前置き的言い訳が多いですけれど、また書いておきます。カリフォルニアにいるときにもぶちぶち書いた気がするのだけれど、あくまで自分にとってのブログの意味(個人的な意味、という意味です)は、ブログにしか書き留められなかっただろう思念が、残るということにあります。まあ、メモとか、ノートか、書き込みとか、断片のままに散らばるいろんなコトバはあるのだけれど、それがあるていどはまとまる施工を思考を伴って指向しながら、試行のママ終わったしても、志向のあとは絶対にメモやノート以上に残るという嗜好。しこう踏んじゃった。

  まあ、やっつけ、というコトバがありますけれど、やっつけないで、ぼけっと、いやのんびりと眺めていると、いろいろ考えるわけです。

  問題(箇所)と自分が思ったものを、最初に導入するときの自分のことばは以下のようでした(「バーネットの『白いひと』と人種問題 Burnett's _The White People_ and Race Matters」)。――

〔・・・・・・〕近年の批評の流れに乗って考えられる線は、ポストコロニアリズム批評みたいなところがひとつあります(典型的には『秘密の花園』における大英帝国と植民地インド、ならびにコレラ問題とか)。

  そのラインでいうと、『白いひと』なんて、タイトルからしてあからさまに人種の問題にからみそうな気配があるわけです。
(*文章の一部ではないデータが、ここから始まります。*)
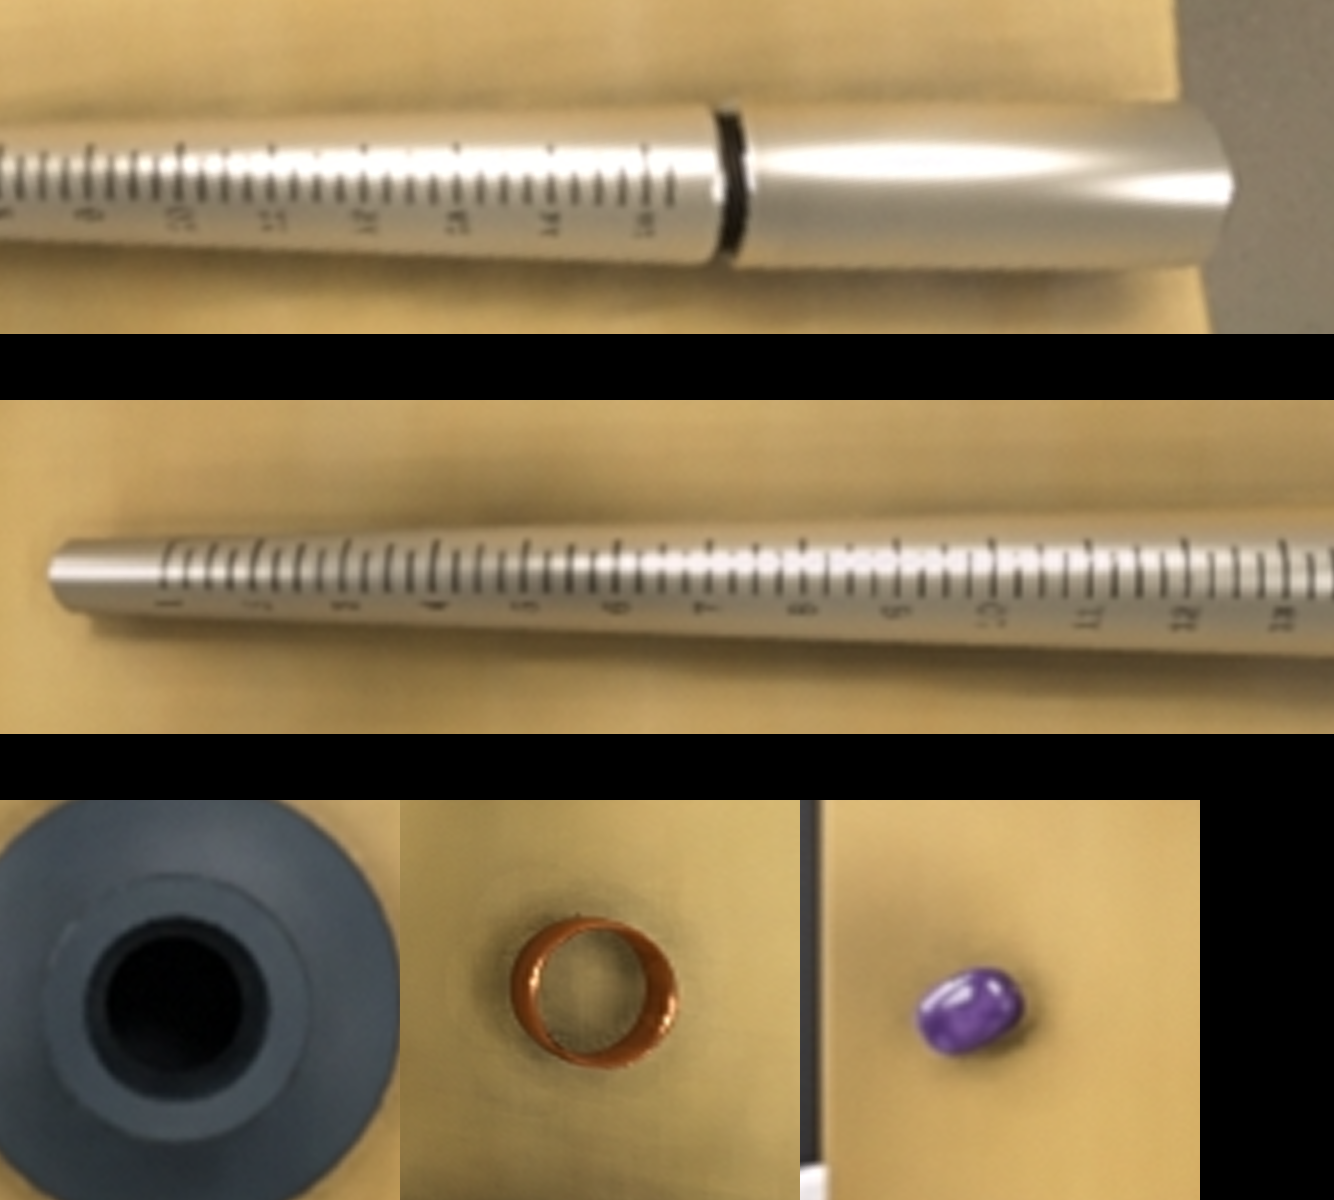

  でも、おもしろいのは、人種問題文脈をあたかも作家自身が先んじて記述しているところです(こういうのってポーにもあって、いったい批評というのはなんなんじゃろ――(フランク・カーモドが言ったように、作家自身が最初の批評家か)――、という思いにときどき駆られたりもします)。主人公で語り手の少女イザベルがロンドンに出てきて後見人の邸のパーティーで初めて作家ヘクター・マクネアンと話をするところ。ロンドンに向かう汽車にふたりは偶然に乗り合わせていて、喪に沈む母親と、その母親にしがみつくようにしている男の子(この子を見ているのは実はイザベルだけなのだけれど、その事実を誰も知りません)について、イザベルは以前からの彼女の呼称「白いひと White People」をもちだして話します。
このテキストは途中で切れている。